Studies of the resolution of racemic 1,1'-bi-2-naphthol with a dipeptide chiral selector identified from a small library

Several new stationary phases were prepared to study the structure-activity relationship of the chiral resolution of racemic 1,1'-bi-2-naphthol with a modified dipeptide Asn-Asn selector. The number of amino acid, the side chain protecting groups of the amino acid, and the Fmoc end-capping group all proved important for enantioselectivity. The linker also influenced enantioselectivity. Influence of the length of the linker appears to be related to the accessibility of chiral selectors. The bond through which the selector is attached to the linker proved important. Based on these results, it is postulated that hydrogen bonding interactions between one side chain amide group of one Asn and the oxygen on the backbone of another Asn with the two hydroxyl groups of the analyte play an important role in the resolution of racemic 1,1'-bi-2-naphthol with the modified dipeptide Asn-Asn selector.     

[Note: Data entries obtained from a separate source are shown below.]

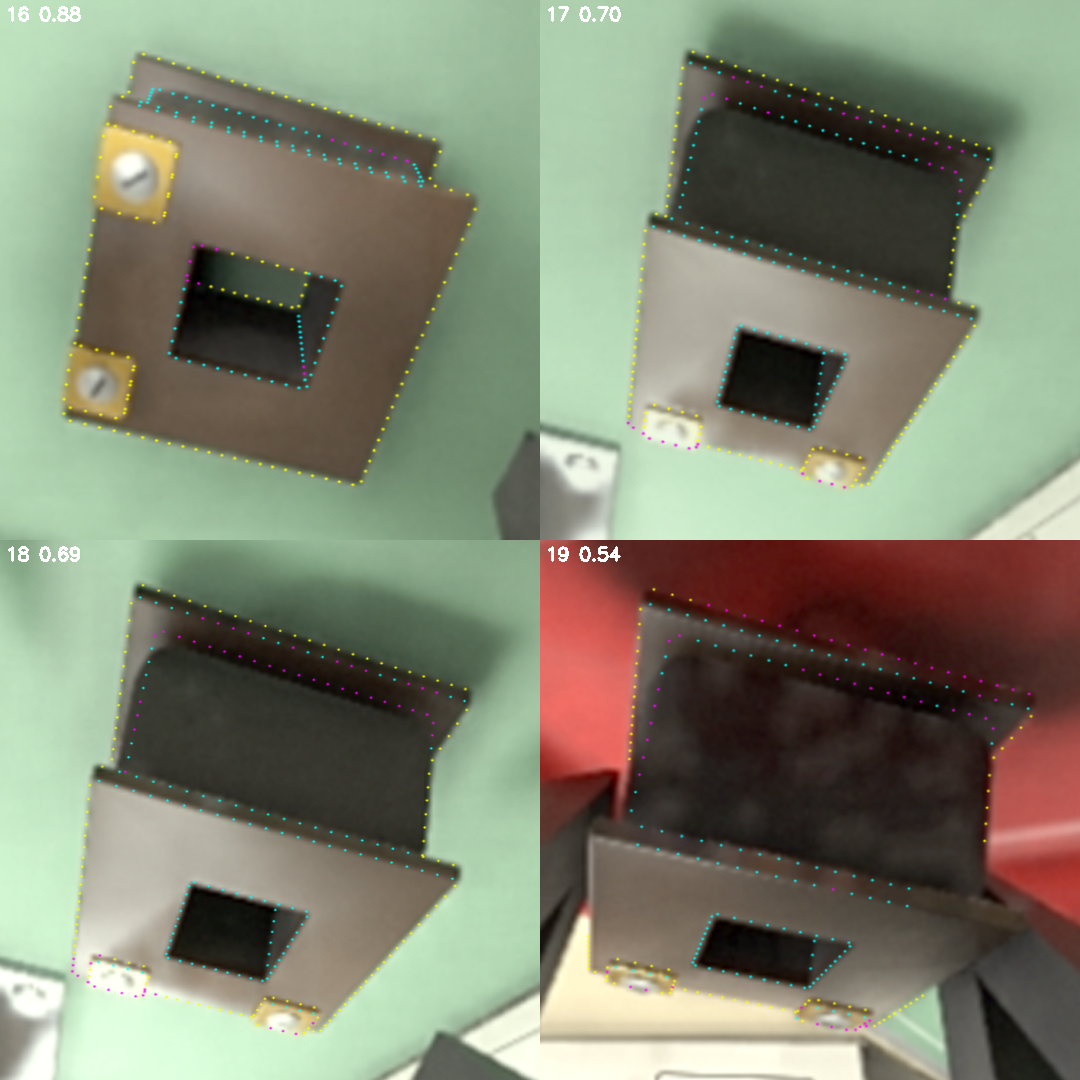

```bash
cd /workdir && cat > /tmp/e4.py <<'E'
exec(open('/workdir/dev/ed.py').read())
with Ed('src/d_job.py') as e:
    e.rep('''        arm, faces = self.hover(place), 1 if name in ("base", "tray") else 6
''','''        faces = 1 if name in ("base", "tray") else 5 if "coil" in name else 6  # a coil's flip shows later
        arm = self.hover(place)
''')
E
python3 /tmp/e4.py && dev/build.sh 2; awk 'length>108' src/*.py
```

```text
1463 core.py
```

Solid-phase synthesis of 2,3-diphenylpropionic acid library as VLA-4 antagonists

2,3-Diphenylpropionic acid library for VLA-4 antagonist was synthesized on solid-phase. Comparison of the two synthetic routes via an orthogonal generation of two aromatic amino functional groups are discussed. From this work, several compounds were identified as potent VLA-4 antagonists.     

Synthesis of a quinolone library from ynones

A library of 72 quinolones was synthesized from substituted anthranilic acids, using ynone intermediates. These masked β-dicarbonyl synthons allowed cyclization under milder conditions than previously reported quinolone syntheses.